There was one thing, though, that every child and parent I’ve spoken to has said about why they decided to talk to me: They all wanted to make the system better. Kids in mental health crises face a nearly universal set of problems, including underfunded programs, waitlists for services, constant staff turnover and inadequate care. And yet those problems are all but invisible to the outside world.
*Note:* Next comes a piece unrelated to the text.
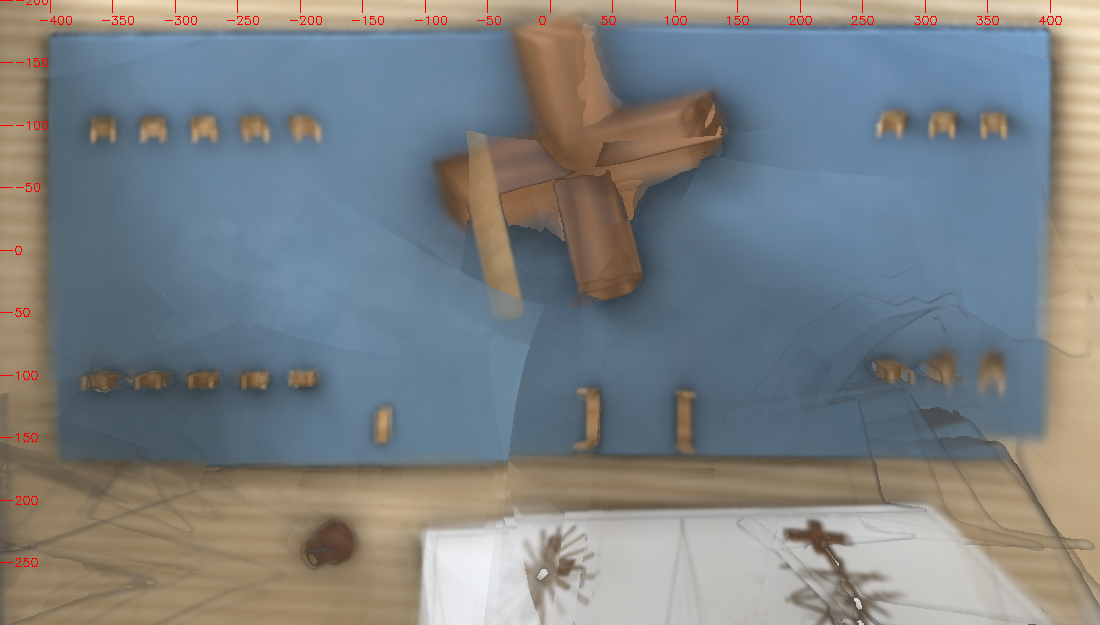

Without exception, the kids and parents who appeared in these stories decided that they were willing to compromise their privacy in the hope that some other family wouldn’t have to endure what theirs did.
“I’m just hoping that someone will take this on — some legislator, some oversight committee, someone will really take this on,” said Tamara Begel, a Long Island parent who spent many hours this year helping me to understand her yearslong fight to get mental health care for her son. “When politicians just hear the numbers, ‘Oh it’s hundreds or thousands of kids sitting in waiting rooms or psych ERs, waiting for beds,’ it’s too easy to say ‘aww’ and move on. I want them to see that it’s real.”
When I first wrote about Begel’s family, she chose to identify herself and her son by their middle names. Shortly after the story was published, however, New York’s attorney general, Letitia James, held a hearing about the lack of access to mental health care across the state, and Begel decided to testify publicly. Since then, she’s become more outspoken in her advocacy for Long Island kids and families.
But the choice to be public with her name and story remains difficult, Begel told me recently. “I’m still not 100% comfortable. I still wake up at night wondering if I did the right thing, or if it will have a negative effect on my child. Only time will tell.”